Through systematic experiments on droplet evaporation and spreading, we found that this expression overpredicts the interfacial mass flux by 100–500 times (in comparison with the experimental values). In addition, the more volatile the liquid is, the more it overpredicts. The order of magnitude of overprediction corresponds with a number of work on water at 1 bar, e.g. Prüger (Reference Prüger1940) and Delaney, Houston & Eagleton (Reference Delaney, Houston and Eagleton1964) as summarised in figure 3 (evaporation coefficients), as well as Berman (Reference Berman1961) (film condensation) and Maa (Reference Maa1969) (direct condensation) as in figure 4 (condensation coefficients) in the work of Marek & Straub (Reference Marek and Straub2001). The variation trend of overprediction, i.e. more overprediction for more volatile liquids (weaker molecular bond at the interface), also corresponds with figure 7 in the work of Marek & Straub (Reference Marek and Straub2001) where weaker hydrogen bonds lead to smaller evaporation coefficients.

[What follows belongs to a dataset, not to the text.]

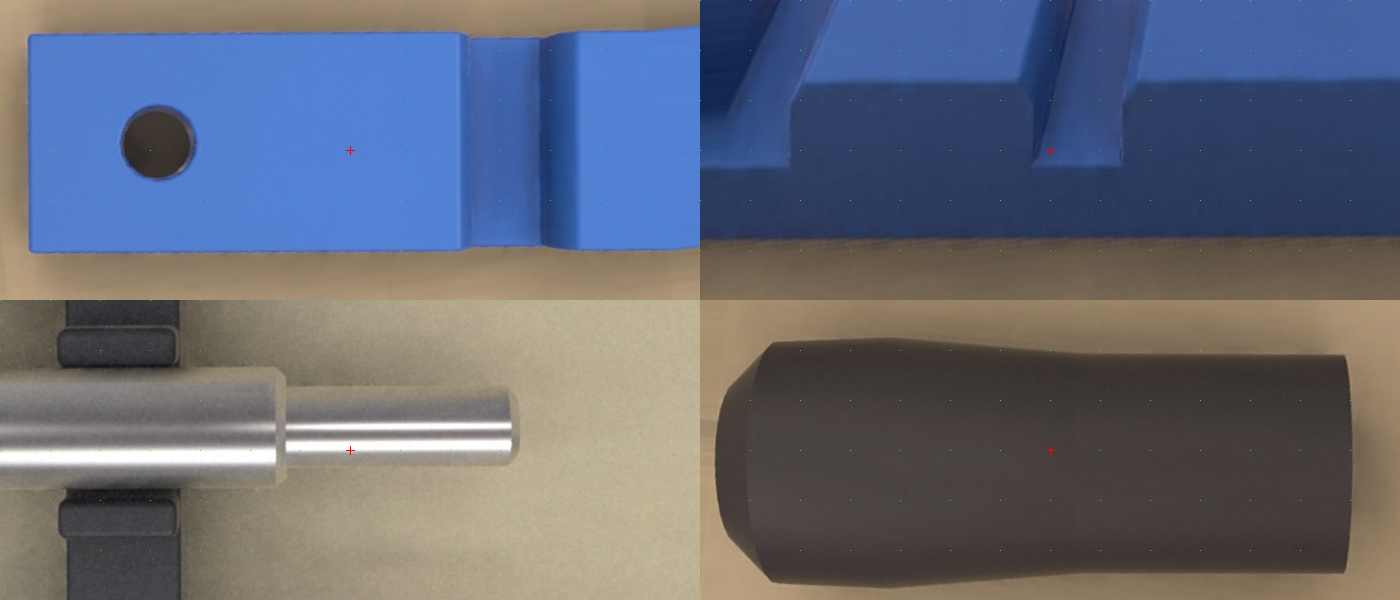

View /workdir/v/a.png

Based on the degree of overprediction and the trend, we propose the modification formula 
$(Ja^* = 500(({\log _{max}-\log {Ja}})/({\log _{max}-\log _{min}}))Ja)$ for Jakob number 
$Ja$, where a unified correction is made for all test liquids with varying volatility. In the modification formula, we evaluate the liquid volatility by the order of magnitude of 
$Ja$ (or, rather, saturation vapour pressure). Here 
$\log _{max}$ is the maximal order of magnitude of 
$Ja$ and 
$\log _{min}$ is the minimal order of magnitude of 
$Ja$ for liquids that are available in nature and in normal fluid dynamics research, i.e. 
$\log _{max}=0$, 
$\log _{min}=-4$ based on our calculations (note that there might be cases that exceed this range in extreme conditions, but we do not consider such cases which are rare in nature and the lab). With this general fitting, we correctly predict the evaporation mass flux for additional testing cases, e.g. by randomly setting the substrate temperature for a randomly selected liquids in our lab, which validates the proposed formula.
4.3. Criterion of flow reversal
To quantify the role of different effects on droplet dynamics, we decompose the dimensionless interfacial flow velocity 
$u_{s}$ into thermal Marangoni velocity, 
$u_{tg}$, resulting from interfacial temperature gradient, and the capillary velocity, 
$u_{ca}$, related to the local surface curvature,
\begin{equation} u_{s} ={-}\frac{h^2}{2\mu} \frac{\partial p}{\partial r} - \frac{h}{\mu} \frac{\partial T_{s}}{\partial r},\quad u_{{tg}}={-}\frac{h}{\mu} \frac{\partial T_s}{\partial r},\quad u_{{ca}}={-}\frac{h^2}{2\mu} \frac{\partial p}{\partial r}, \end{equation}
where h is the location of liquid–gas interface, p is the pressure in the liquid phase and 
$T_{s}$ is the interfacial temperature (liquid–gas), all from the numerical results.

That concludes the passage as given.